Preheat the oven to 350 degrees. In a large bowl, mix the butter, sour cream and eggs. Add the almond flour, sweetener, baking powder and salt to the bowl and mix until combined.

Step 2

Line a 9x9 baking pan with parchment and scrape batter into the pan. Bake for 25-30 minutes or until golden on top and a toothpick comes out clean. If yours seems wet, just keep adding a few minutes until fully cooked, some ovens heat differently. Use photo in post for reference. Let cool completely, about 30 minutes. If it's warm, it's going to crumble faster and not be the right texture.

Step 3

While the bread is baking/cooling, place the sausage into a large skillet over medium heat. Brown until no pink remains, breaking into small pieces. Drain excess fat. Add celery and onion to the pan with meat and cook together for about 10 minutes, until celery begins to soften.

Step 4

Set sausage and veggies aside.

Step 5

When cornbread is cooled, cut into 1-inch cubes. Use picture for reference on how they should look. They should be a dry crumbly texture but feel sturdy.

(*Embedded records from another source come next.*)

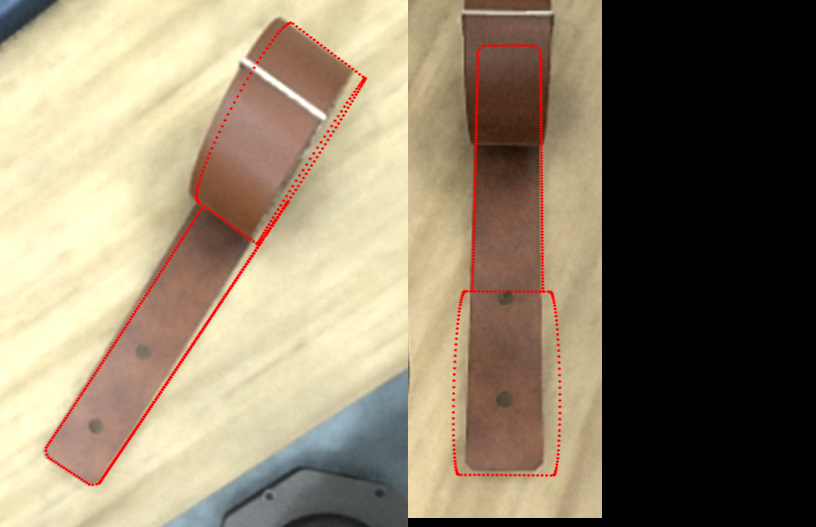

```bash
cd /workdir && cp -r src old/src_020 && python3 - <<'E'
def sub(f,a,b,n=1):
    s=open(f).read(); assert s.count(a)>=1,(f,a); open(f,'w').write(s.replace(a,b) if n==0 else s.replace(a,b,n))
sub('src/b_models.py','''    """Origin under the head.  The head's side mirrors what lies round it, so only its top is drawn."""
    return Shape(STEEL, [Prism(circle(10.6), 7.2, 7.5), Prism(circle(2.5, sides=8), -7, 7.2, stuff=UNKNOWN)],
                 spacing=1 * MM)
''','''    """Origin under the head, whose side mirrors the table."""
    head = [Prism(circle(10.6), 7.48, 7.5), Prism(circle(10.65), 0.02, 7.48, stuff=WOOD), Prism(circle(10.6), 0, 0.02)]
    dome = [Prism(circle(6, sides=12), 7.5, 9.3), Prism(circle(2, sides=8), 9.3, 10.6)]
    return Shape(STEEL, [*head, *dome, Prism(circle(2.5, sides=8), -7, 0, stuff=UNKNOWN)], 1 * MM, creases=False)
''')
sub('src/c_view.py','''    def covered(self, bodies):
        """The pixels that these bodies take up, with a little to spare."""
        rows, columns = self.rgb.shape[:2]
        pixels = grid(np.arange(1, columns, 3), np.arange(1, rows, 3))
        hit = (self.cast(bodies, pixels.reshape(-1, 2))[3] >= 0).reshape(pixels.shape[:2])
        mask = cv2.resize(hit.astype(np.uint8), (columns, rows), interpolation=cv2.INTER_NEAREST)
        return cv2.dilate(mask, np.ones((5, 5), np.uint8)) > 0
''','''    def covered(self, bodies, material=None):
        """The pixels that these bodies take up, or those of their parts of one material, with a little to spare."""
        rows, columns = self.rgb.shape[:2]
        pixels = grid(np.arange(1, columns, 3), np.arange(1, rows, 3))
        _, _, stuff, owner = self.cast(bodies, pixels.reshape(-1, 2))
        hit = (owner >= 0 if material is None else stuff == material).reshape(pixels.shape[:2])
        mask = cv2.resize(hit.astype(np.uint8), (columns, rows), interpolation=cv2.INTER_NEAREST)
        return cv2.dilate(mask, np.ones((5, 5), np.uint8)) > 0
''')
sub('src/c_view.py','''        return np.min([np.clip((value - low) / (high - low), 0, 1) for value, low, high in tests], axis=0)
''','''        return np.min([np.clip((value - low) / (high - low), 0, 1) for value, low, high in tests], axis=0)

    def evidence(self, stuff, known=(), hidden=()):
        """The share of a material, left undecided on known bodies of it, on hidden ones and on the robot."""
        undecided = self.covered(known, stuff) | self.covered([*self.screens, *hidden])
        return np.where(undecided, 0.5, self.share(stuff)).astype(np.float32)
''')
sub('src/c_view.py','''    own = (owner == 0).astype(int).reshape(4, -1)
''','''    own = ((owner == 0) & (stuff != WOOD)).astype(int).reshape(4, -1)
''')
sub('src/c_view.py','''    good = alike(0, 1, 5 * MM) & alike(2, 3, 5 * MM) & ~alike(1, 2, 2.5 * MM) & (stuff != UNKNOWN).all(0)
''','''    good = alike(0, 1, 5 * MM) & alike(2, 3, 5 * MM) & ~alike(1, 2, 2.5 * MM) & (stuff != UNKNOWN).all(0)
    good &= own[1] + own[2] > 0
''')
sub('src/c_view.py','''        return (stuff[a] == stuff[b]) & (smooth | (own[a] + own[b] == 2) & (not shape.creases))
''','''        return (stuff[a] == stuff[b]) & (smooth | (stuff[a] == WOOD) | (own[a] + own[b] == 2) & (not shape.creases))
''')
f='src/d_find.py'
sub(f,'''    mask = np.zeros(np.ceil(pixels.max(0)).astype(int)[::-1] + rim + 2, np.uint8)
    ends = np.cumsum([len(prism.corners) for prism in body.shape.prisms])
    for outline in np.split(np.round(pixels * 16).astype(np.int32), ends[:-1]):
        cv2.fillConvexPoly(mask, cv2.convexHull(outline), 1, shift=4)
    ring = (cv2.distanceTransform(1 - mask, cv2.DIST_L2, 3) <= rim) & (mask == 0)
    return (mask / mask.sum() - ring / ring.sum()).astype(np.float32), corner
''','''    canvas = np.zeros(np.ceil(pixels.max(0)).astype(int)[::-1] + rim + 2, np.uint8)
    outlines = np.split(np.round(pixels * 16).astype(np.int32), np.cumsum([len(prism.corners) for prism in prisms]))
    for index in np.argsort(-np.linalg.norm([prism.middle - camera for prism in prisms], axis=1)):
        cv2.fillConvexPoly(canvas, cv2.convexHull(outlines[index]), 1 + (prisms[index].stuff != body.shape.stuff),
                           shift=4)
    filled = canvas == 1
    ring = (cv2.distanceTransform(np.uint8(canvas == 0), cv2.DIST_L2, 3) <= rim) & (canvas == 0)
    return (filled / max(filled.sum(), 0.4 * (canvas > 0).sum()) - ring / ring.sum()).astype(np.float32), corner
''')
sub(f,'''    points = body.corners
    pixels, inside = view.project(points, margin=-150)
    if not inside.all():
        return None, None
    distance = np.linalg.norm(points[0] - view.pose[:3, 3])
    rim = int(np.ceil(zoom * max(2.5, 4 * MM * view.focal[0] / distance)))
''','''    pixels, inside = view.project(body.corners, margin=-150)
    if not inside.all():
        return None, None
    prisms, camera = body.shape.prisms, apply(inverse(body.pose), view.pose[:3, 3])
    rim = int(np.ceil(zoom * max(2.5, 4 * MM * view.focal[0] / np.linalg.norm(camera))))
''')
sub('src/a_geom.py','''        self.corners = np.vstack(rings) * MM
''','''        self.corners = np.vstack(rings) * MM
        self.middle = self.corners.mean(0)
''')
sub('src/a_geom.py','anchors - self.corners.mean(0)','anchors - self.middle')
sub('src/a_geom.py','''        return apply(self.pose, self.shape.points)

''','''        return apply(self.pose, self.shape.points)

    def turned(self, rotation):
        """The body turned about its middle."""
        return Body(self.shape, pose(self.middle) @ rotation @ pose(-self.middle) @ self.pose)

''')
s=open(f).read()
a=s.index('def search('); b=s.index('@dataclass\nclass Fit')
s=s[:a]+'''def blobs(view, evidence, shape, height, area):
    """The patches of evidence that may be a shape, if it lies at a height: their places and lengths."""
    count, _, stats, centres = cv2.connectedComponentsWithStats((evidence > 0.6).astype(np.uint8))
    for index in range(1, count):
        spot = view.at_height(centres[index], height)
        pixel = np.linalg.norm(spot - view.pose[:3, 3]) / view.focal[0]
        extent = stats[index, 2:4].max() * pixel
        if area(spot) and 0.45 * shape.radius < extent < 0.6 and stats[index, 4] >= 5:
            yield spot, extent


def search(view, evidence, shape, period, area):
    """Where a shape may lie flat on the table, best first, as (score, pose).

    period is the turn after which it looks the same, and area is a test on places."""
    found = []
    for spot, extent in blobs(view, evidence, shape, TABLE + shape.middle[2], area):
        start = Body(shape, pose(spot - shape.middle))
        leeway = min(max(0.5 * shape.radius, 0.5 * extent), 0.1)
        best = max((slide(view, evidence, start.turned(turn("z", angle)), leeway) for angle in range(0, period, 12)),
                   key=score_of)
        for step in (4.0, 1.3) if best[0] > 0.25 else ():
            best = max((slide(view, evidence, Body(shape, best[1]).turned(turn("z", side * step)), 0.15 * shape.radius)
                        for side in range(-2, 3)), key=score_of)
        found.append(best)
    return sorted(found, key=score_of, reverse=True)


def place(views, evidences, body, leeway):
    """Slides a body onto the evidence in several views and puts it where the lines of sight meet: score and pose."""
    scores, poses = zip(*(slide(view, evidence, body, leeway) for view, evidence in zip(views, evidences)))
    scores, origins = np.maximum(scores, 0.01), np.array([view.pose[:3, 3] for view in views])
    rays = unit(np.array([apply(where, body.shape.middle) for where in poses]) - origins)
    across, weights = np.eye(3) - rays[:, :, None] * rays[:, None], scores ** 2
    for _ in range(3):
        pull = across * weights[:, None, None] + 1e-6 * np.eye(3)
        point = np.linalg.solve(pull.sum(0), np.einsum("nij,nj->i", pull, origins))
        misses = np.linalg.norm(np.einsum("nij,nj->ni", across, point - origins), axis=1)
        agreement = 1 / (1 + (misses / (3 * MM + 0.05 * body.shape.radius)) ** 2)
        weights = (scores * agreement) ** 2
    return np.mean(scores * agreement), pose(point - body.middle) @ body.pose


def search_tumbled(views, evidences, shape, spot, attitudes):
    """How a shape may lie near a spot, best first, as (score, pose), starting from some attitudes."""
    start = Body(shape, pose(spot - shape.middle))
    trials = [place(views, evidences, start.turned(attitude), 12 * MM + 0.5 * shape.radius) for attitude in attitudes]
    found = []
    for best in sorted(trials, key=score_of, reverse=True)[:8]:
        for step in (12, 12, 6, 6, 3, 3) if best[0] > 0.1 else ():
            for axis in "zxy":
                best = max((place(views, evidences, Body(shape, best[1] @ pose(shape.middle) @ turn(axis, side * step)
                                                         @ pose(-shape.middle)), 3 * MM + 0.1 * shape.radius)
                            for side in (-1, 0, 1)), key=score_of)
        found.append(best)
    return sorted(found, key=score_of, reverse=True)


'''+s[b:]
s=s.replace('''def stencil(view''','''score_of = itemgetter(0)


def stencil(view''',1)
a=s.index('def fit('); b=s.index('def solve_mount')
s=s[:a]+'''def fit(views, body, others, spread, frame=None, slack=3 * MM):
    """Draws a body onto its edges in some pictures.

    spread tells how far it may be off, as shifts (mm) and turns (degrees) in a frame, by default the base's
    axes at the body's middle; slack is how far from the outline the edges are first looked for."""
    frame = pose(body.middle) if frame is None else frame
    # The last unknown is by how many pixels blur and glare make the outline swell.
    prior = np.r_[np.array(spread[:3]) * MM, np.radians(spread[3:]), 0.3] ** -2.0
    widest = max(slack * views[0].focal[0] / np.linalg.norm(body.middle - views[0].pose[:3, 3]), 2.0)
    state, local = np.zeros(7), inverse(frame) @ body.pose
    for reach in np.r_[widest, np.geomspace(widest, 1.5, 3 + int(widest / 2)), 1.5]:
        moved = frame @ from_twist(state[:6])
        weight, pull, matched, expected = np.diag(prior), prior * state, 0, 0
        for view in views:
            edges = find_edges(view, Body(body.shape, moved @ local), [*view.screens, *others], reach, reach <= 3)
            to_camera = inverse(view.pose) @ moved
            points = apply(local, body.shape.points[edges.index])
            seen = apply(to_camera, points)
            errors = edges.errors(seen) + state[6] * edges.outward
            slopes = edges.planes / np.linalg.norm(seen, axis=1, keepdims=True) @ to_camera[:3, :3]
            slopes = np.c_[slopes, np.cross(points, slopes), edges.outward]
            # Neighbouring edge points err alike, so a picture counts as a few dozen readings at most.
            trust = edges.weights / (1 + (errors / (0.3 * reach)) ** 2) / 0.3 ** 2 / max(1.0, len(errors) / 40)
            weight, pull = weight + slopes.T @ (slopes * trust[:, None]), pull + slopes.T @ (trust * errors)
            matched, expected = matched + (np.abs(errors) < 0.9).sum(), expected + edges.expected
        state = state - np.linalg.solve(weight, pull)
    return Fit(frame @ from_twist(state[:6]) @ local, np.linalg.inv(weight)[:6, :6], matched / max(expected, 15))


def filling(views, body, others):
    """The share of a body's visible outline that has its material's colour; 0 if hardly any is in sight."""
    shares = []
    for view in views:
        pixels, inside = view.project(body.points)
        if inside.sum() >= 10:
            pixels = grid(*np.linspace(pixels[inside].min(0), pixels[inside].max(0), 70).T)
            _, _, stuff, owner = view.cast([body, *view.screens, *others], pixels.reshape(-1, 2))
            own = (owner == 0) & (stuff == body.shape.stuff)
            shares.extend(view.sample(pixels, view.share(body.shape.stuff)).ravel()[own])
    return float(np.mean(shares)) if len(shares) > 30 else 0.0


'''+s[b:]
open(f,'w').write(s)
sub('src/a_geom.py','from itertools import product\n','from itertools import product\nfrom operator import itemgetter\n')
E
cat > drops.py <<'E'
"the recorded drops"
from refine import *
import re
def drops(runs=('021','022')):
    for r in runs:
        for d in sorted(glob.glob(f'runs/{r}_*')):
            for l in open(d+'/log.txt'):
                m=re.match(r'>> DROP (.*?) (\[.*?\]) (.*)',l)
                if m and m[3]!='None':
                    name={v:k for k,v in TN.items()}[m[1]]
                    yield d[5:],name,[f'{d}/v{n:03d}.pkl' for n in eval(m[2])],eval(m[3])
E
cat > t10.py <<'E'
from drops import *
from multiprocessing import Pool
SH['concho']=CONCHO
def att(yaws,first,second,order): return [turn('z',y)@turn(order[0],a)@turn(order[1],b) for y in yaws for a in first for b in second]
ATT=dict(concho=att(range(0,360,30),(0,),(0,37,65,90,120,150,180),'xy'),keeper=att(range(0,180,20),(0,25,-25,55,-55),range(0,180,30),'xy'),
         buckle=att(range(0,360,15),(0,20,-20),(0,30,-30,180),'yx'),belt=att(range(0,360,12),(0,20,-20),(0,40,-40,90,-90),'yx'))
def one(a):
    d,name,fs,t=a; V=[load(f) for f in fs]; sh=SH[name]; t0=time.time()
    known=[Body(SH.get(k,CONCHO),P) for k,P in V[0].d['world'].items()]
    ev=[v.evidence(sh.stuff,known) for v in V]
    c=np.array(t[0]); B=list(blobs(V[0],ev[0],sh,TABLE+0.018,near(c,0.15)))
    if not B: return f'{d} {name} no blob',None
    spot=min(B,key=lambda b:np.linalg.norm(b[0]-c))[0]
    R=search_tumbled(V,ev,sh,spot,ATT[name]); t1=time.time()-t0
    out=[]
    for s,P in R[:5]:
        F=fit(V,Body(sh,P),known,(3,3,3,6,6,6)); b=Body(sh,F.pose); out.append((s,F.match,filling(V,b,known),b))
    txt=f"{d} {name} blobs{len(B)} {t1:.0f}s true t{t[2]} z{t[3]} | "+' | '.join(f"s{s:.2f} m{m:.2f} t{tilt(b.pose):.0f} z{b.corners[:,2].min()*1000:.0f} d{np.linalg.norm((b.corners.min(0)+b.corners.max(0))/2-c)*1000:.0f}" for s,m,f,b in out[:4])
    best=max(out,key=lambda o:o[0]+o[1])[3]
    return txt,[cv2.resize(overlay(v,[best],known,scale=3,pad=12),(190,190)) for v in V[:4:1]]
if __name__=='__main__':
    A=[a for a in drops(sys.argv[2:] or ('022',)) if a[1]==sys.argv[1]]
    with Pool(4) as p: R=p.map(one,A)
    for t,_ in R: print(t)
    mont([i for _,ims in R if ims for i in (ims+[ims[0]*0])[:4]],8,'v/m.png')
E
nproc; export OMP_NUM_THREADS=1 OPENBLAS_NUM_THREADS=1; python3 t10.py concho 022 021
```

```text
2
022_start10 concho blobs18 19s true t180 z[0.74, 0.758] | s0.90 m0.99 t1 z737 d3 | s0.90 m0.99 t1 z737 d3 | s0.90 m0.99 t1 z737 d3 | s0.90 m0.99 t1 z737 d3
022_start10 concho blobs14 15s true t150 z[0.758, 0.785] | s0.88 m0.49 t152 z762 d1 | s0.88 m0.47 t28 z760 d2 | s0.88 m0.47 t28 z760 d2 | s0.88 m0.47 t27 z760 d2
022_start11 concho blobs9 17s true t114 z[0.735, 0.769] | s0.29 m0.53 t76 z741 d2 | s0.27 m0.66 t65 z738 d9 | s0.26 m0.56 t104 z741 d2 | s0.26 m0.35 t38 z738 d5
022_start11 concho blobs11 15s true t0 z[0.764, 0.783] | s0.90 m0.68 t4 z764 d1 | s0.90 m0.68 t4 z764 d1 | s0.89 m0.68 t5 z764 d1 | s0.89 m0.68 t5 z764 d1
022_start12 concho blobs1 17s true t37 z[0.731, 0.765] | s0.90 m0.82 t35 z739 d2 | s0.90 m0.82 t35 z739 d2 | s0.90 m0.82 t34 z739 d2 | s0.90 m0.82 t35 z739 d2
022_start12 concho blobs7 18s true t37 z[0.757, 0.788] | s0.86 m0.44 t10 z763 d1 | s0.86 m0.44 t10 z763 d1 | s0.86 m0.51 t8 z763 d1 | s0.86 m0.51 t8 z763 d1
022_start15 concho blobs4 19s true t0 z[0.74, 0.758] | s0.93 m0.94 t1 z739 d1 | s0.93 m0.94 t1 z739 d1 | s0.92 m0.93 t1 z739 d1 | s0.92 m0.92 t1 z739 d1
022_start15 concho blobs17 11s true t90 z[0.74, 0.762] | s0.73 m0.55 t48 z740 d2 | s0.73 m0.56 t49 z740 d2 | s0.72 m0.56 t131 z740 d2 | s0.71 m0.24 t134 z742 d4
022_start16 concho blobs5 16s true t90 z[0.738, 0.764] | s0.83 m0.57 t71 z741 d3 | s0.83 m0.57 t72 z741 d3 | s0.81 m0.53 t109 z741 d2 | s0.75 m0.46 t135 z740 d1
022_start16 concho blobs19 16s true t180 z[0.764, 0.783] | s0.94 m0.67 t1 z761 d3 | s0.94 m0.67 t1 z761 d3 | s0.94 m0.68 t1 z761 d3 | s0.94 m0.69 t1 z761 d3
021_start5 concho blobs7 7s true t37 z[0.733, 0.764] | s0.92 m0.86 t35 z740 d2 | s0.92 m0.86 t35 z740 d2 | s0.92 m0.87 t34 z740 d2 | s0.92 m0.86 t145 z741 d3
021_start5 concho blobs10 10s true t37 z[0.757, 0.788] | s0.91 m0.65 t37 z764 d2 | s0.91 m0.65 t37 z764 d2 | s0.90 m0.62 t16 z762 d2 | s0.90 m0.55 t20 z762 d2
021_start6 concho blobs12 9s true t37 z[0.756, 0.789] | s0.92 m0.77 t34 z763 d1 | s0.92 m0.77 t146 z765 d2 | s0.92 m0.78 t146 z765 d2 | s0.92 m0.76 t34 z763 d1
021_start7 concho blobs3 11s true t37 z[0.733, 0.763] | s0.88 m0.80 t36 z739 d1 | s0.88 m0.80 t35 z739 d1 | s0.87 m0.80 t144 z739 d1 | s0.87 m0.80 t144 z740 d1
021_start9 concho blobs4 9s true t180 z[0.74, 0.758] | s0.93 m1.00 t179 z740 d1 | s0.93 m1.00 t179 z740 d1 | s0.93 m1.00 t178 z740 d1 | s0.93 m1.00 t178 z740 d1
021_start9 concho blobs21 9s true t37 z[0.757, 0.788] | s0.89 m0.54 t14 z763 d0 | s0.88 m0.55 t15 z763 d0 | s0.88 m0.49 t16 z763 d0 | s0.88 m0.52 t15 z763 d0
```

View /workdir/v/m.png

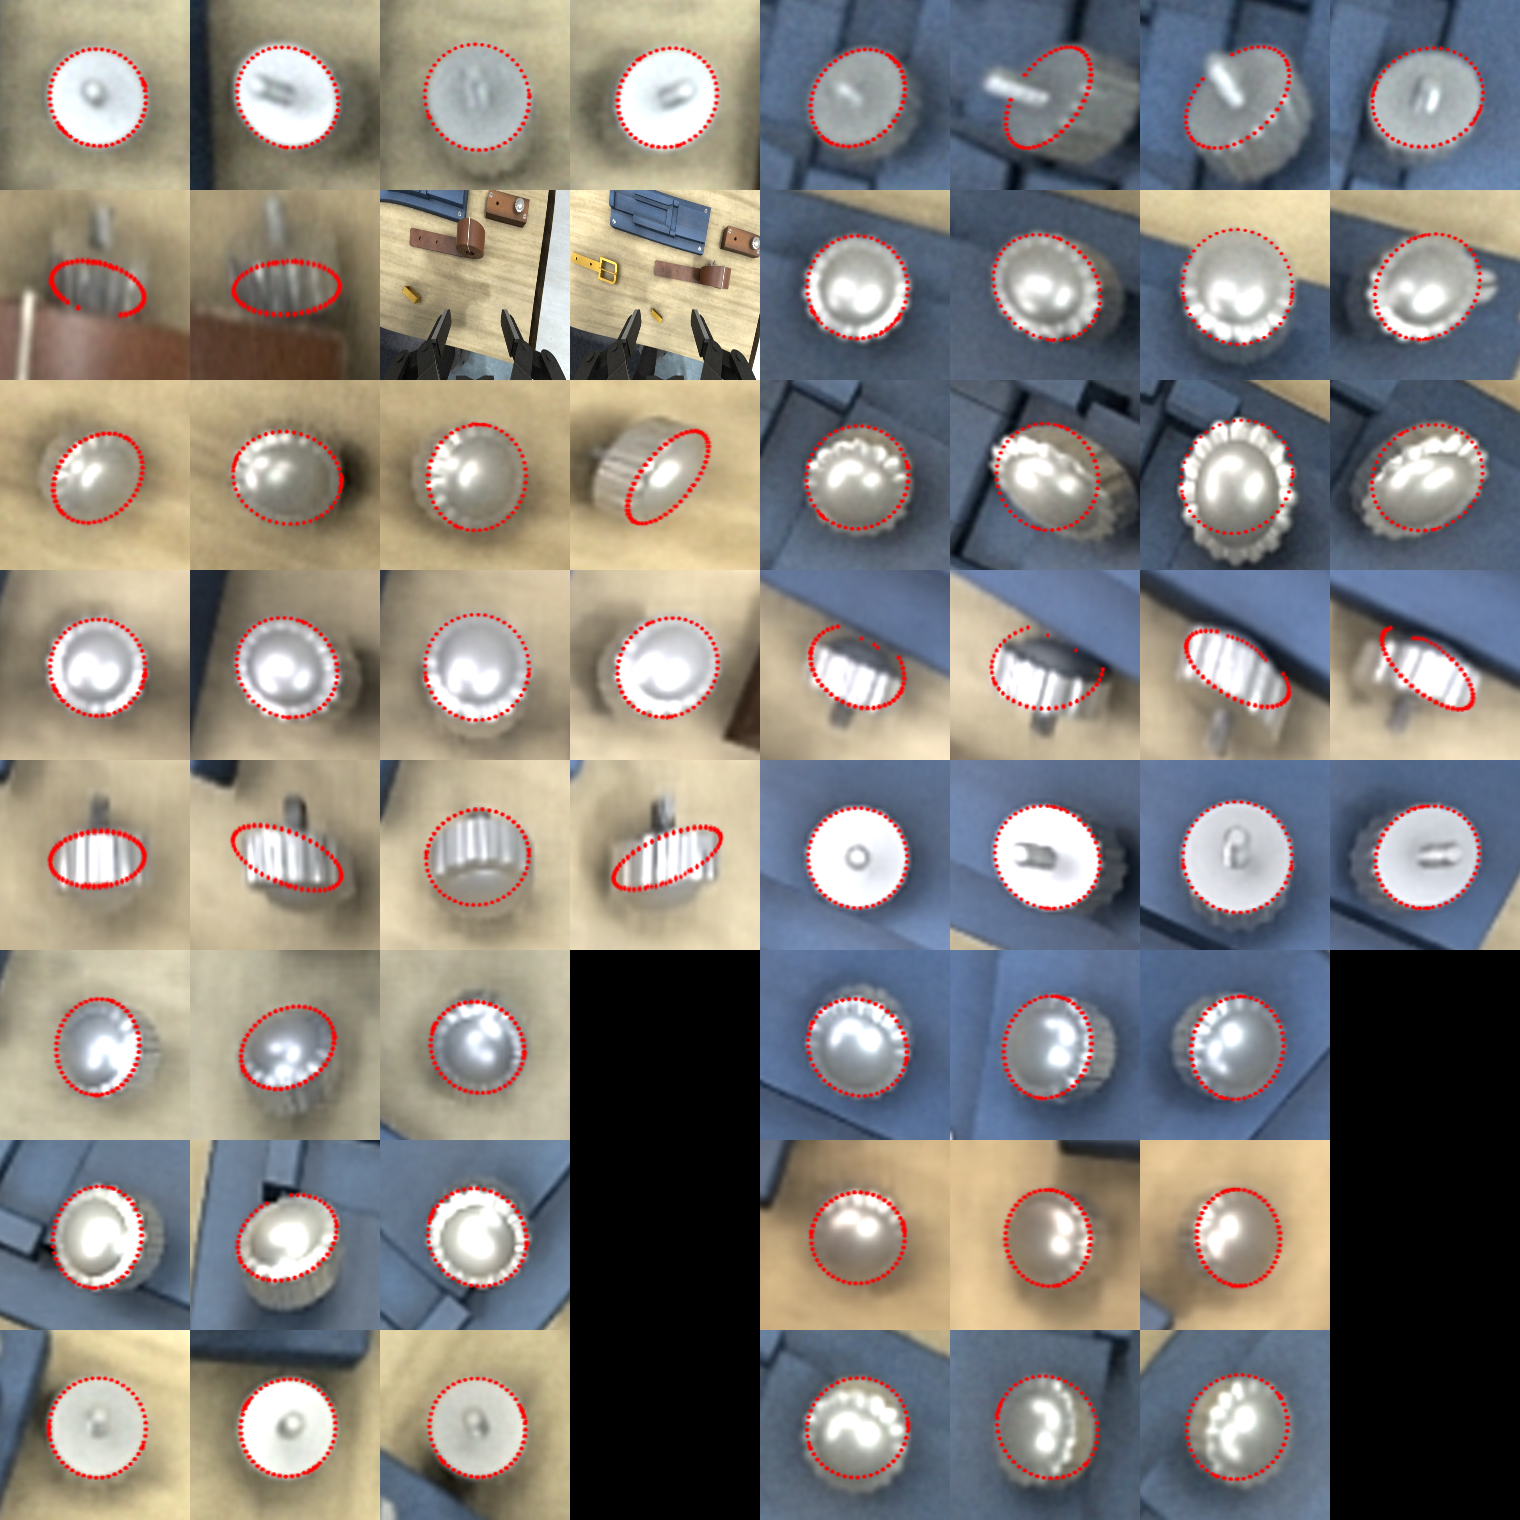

Feel free to crumble or cut smaller if preferred. They WILL get smaller as you mix so go larger than you want then break apart as needed after mixing. I chose to leave a handful of dry cubes out to place around the top.

Step 6

Increase the oven temperature to 400 degrees.

Step 7

Place cubed cooled cornbread into a large bowl. Sprinkle with sage and thyme, then add salt and pepper to taste. Gently use your hands to toss. Sprinkle the sausage into the bowl, in thirds, mixing gently to avoid over crumbling of the cornbread.

Step 8

Pour the broth into the dish and add the eggs while tossing gently to coat. I used my hands for this part just to be careful but you can use a spatula or spoon.

Step 9

Spray a 9x9 inch baking pan with cooking spray. Scrape the mixture into the dish then gently press into the pan. I like my stuffing fluffy so i just pressed here and there to make sure it would cook evenly. Mine stays together at the bottom and falls apart a little on top when you serve.

Step 10

If you reserved a handful of dry cubes, place those around the top and sides now. Gently push them into the stuffing but not all the way down so that tops and sides are exposed like in the pictures.

Step 11

Bake at 400 degrees for 20-22 minutes until edges begin to turn golden. If your stuffing looks wet (it shouldn't) after the cook time, add a few minutes and keep an eye on it until it looks golden and mostly firm. If desired, garnish with additional fresh herbs for presentation. Serve warm.